NGO Programs: Certain larger NGO’s have developed significant field programs correlative to their mission. For example, Conservation International has programs on the ground in Guyana, Indonesia, Botswana, Brazil, Bolivia, Colombia and Suriname which involve exhibits, workshops, capacity-building (interpreter and volunteer training), eco-tourism, and primary school curriculum. Other NGO’s have comparable programs, however these seem targeted primarily to conservation professionals and workers, rather than to schools.

Of all the programs discovered in this assessment, this model seems the most direct and effective. But one needs to ask what percentage of the financial resources available is actually delivered versus what percentage is used in the NGO’s overhead, administrative infrastructure, and management. Clearly, the best application of this model is to maximize the cost-benefit ratio and deliver as much value as possible to the community.

The Literature:

A quick survey of the literature discovers various suggestions for the improvement in scientific literacy in developing countries. Typical suggestions include the need for more funds, more materials, translations of existing materials, capacity-building at the university level, developing personal relationships with mentor scientists and teachers, international exchange, scholarships for graduate programs in the developed nations, and other predictable high cost information-sharing activities.

Dr. June George, Faculty of Humanities and Education, University of the West Indies, Trinidad, however, suggest one very interesting approach. In a paper entitled “Culture and Science Education: A Look from the Developing World,” Dr. George reviews “the science for all” movement wherein the science of daily living or indigenous tradition is “bridged” to conventional science both in the classroom and the field and “related” to patterns of thought, argument, and teaching with which the students are culturally familiar. Dr. George’s paper can found at http://www.actionbioscience.org/education/george.html.

The dichotomy is not a new one: the conflicting approaches of received learning, delivery of a didactic lesson through formal presentation, versus experiential learning, discovery of a flexible lesson through informal engagement.
It would seem clear by now – and anecdotal proof ought to be good enough – that for many students, regardless of culture, the second way is more than viable, indeed is tremendously effective as a method for alternative learning.

The integration of the two is not easy.

Who, and How to Serve:

Poverty = Educational Resources = Environmental Conditions = Quality of Life

This basic inter-relationship between these elements suggests that the highest benefit to be derived from innovation in international environmental education falls to the poorest with the least.

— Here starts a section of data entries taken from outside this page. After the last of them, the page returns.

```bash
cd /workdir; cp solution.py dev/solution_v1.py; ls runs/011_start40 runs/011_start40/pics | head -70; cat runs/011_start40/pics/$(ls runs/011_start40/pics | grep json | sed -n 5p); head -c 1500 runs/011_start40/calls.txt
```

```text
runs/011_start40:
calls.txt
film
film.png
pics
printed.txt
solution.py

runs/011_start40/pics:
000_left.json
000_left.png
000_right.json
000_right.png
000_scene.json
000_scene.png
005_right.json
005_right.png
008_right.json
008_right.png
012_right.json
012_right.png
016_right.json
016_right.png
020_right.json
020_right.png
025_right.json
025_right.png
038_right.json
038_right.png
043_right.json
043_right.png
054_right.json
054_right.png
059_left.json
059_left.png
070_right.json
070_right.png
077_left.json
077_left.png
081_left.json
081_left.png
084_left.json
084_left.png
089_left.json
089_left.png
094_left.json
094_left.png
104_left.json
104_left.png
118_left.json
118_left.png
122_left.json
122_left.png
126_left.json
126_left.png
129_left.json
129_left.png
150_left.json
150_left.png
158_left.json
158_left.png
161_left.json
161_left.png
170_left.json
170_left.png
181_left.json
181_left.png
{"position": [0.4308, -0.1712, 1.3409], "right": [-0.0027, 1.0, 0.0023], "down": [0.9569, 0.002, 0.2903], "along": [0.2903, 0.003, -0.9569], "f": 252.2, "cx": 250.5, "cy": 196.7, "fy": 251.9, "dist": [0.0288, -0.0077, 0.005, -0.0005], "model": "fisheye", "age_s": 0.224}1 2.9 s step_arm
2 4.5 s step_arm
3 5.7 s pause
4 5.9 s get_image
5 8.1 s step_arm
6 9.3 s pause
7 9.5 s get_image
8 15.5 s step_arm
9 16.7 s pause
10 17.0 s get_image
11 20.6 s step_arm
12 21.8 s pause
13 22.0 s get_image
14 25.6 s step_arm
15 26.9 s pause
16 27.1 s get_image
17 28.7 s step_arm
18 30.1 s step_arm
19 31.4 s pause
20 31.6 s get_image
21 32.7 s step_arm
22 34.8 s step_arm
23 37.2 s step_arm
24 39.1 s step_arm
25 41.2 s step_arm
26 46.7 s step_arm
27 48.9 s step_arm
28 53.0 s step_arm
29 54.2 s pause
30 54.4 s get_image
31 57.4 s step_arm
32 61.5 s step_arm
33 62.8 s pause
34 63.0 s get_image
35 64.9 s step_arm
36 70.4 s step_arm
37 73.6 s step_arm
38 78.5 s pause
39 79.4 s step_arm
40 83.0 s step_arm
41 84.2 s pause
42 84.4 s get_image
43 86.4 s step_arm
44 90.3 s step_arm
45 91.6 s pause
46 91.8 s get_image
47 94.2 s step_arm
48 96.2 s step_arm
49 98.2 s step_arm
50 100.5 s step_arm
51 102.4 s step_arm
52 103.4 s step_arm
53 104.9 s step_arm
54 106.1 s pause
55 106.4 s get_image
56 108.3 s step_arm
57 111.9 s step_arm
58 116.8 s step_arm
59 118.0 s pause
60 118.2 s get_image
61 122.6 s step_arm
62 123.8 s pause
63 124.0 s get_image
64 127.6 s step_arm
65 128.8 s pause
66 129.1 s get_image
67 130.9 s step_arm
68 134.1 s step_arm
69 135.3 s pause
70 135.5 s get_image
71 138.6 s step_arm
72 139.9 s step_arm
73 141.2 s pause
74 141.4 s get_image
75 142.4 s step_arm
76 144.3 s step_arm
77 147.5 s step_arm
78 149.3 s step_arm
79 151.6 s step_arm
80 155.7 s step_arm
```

If there can be an intervention, an improvement in the educational services provided, then there can be a consequent improvement in conditions for learning, living and collective opportunity.

How to serve?

What is required is the provision of direct training of local teachers in new methods of integration of environmental science and conservation values for the classroom and in the field through new curricula and practical teaching materials designed to affirm the cultural conditions of the community and to meet the educational needs of the indigenous student population.

What is required is a series of demonstrations, location by location, nation by nation, by which to invent this method, to select and train teachers in its delivery, to provide the inexpensive, practical resources, to implement in the classroom, to evaluate the outcomes, and to follow-up with additional contact and training on an annual basis.

What is required is a directed funding stream that maximizes local effect and minimizes infrastructure cost either by providing grant-based augmented services through existing organizations in country or by supporting a small base central organization managing contract curriculum developers, resources designers, teacher trainers, and evaluators on a nation by nation basis.